Japan, with no energy resources and with less than one-half the population and one-sixtieth the territory of the Soviet Union, has a per-capita income more than twice as high. With its growth far outpacing Moscow’s, Japan will leave the Soviet Union hopelessly behind in the next century. More ominous from the Kremlin’s point of view, the Japanese government has recently rescinded the formal limitation keeping defense spending under one percent of GNP and has undertaken a significant, though still modest, program to upgrade its defenses.
Like all Soviet leaders, Gorbachev approaches foreign policy with the long term in mind. Americans think in terms of decades. The Soviets think in terms of centuries. He knows the Soviet Union cannot ignore these ominous trends in the Far East. For Moscow, threats in the future are problems in the present.
As he looks to the south, the threat is already at hand: The Soviet Union is mired in a war in Afghanistan with no prospect for a quick victory. Eight years after the invasion, the Kremlin
still cannot pull out its 120,000 troops without precipitating a collapse of the communist government in Kabul. More than 25,000 Soviet troops have been killed in action. Over $40 billion has been spent on the war, and expenses are running at over $10 billion annually. Its forces have ravaged the countryside, yet Moscow controls little more than the country’s major cities and the main roads. What’s worse, the war carries the risk for ominous political repercussions among the Soviet Union’s Muslim peoples.
No one should doubt that Moscow has the potential power to prevail. But at the current rate victory will not come for at least twenty years, and it may never come. For the Kremlin leaders, there is no light at the end of the tunnel.
When Gorbachev looks beyond the regions on his immediate frontiers, he finds all his communist clients in the Third World queuing up for handouts. They are not allies but dependencies. Not one of Moscow’s friends in the Third World could survive without massive economic subsidies or military assistance. Lenin wrote that capitalist countries turned to imperialism as a profit-making venture. If that was true, the communist revolution in Russia certainly did usher in a new era, since Moscow’s empire impoverishes rather than enriches the Kremlin. Vietnam costs the Soviet Union over $3.5 billion a year, Cuba over $4.9 billion, Angola, Mozambique, and Ethiopia a total of over $3 billion, and Nicaragua over $1 billion. Moscow’s imperial domain costs the Kremlin over $35 million a day.

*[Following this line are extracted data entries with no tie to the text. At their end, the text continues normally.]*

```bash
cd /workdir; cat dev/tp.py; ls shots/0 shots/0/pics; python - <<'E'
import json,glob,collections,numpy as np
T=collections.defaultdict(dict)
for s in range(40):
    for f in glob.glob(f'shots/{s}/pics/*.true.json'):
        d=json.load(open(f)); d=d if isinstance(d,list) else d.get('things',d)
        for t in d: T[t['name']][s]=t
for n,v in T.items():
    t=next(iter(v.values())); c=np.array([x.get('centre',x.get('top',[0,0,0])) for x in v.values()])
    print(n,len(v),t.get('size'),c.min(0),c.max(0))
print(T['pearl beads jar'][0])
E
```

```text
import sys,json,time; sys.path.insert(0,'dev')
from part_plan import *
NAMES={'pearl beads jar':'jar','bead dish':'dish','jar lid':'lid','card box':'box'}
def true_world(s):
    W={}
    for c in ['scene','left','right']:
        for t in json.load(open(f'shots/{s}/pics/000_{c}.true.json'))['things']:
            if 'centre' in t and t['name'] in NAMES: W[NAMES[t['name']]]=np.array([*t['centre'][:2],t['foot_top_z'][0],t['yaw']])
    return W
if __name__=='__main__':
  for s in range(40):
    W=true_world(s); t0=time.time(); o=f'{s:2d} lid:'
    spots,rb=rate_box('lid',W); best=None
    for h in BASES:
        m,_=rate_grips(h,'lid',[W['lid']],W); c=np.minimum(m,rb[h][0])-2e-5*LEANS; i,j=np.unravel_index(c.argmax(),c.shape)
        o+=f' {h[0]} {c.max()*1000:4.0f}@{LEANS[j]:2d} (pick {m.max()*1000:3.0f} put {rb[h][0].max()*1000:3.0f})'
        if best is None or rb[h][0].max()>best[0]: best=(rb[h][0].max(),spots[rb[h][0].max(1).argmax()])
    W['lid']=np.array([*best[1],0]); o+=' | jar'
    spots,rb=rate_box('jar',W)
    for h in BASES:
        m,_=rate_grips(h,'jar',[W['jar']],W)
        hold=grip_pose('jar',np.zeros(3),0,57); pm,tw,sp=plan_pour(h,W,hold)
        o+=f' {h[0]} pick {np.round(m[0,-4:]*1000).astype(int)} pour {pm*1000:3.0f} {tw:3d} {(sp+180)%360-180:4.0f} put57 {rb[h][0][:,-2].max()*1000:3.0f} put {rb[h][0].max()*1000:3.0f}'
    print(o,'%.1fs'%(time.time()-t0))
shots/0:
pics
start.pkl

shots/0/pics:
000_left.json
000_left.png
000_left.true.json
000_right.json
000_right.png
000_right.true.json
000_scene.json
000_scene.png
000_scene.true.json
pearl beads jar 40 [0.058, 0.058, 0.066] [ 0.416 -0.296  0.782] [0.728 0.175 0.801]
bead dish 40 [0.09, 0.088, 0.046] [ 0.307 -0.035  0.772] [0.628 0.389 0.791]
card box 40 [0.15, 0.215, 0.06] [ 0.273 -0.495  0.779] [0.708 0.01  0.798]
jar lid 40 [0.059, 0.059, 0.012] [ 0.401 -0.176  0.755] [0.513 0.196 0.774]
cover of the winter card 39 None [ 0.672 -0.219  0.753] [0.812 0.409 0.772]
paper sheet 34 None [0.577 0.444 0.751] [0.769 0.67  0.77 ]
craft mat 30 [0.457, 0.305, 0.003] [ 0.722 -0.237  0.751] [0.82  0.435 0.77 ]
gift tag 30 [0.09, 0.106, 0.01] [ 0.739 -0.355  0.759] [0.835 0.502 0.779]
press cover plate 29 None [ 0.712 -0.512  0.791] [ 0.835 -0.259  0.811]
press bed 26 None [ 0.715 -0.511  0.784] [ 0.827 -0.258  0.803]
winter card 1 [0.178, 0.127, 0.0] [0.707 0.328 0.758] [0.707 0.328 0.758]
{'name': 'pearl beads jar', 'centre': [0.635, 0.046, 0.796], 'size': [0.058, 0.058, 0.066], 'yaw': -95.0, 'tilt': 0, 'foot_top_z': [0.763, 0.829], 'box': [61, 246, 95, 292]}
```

When Gorbachev looks at the battle of ideas, he sees that the communist ideology has lost its appeal. After a visit to the Soviet Union seventy years ago, a liberal newspaper reporter, Lincoln Steffens, wrote: “I have seen the future and it works.” Now we have all seen that future and it does not work. This is true not only in Eastern Europe and the Soviet Union itself, where the people have lived under communism in practice, but also in the rest of the world. In the 1950s, many noncommunists in the Third World admired the Soviet model of economic development. Today, no Third World government aspires to become a bureaucratic nightmare like the Soviet Union, with its jungles of red tape and its stagnant swamp of an economy. In the 1930s, Americans who spied for Moscow acted out of ideological conviction. Today, Americans who have been convicted of spying for the Soviets did it for cold, hard cash.